I had my first professional show with Peter Max and Max Pappart. Each of us had a room in the gallery.

LR: Where was this show?
RF: In Washington, at the Arthur Charles Gallery. So slowly I started showing the work. I still play the violin every day, and I still have the discipline, but I don’t need to support myself that way.

LR: How else does your musical training carry over?
RF: In my work, I always try to understand counterpoint and harmony. I think the masters of that are J.S. Bach and Gustav Mahler. In this particular work [Earth, Fire, Water]. It’s like a symphony. It has three movements, and the colors are in counterpoint with the form of the painting. And there’s harmony among them. The red is the local point. That’s something that’s influenced me a lot – Matisse and Van Gogh, and how they work with the local point.

LR: Where do you think your painting is going from here?
RF: I would like to work in a bigger size.

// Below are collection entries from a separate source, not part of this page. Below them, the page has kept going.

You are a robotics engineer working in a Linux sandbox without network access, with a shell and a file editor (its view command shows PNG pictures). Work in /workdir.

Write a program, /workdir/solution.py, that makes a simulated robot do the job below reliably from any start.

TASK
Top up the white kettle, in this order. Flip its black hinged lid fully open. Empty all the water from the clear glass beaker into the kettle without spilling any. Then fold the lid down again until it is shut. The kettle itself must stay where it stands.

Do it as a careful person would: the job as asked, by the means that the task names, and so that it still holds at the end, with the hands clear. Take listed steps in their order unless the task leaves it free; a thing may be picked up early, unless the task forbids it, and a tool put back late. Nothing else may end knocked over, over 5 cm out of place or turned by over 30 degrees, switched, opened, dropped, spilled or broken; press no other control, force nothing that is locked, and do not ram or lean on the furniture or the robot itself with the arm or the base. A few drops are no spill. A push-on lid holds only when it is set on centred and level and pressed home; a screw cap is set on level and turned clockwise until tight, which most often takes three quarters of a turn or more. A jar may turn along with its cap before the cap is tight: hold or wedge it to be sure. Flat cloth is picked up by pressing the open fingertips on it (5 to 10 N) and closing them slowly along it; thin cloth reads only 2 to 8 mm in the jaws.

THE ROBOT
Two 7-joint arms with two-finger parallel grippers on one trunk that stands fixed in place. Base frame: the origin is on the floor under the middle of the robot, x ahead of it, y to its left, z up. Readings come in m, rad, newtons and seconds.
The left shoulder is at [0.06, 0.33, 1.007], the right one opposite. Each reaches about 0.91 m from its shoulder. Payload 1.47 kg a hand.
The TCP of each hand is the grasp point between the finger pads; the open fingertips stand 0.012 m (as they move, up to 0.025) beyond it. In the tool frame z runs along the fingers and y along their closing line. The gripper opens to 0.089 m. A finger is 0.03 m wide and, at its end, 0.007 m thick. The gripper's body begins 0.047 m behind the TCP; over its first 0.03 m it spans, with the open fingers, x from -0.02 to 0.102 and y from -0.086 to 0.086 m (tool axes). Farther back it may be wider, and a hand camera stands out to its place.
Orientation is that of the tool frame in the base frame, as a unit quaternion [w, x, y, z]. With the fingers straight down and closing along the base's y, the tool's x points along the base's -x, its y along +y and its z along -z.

It’s just that institutions have less and less money to shelter these paintings. That’s a concern. I’ve been very interested in doing public painting.

LR: Murals?
RF: Yeah, murals. But I don’t want to follow a formula. I just want to keep exploring my emotions, and I think the paintings will evolve from there. I’ve never been married. I want to get married. I think that will make a big change in my painting, or if I have a family.

LR: So as life evolves… RF: So evolves the painting. I think it’s marvelous not to deny the
pleasure of growing up.

Interview conducted January 28, 1995, in the artist’s home, Isla Verde, Puerto Rico.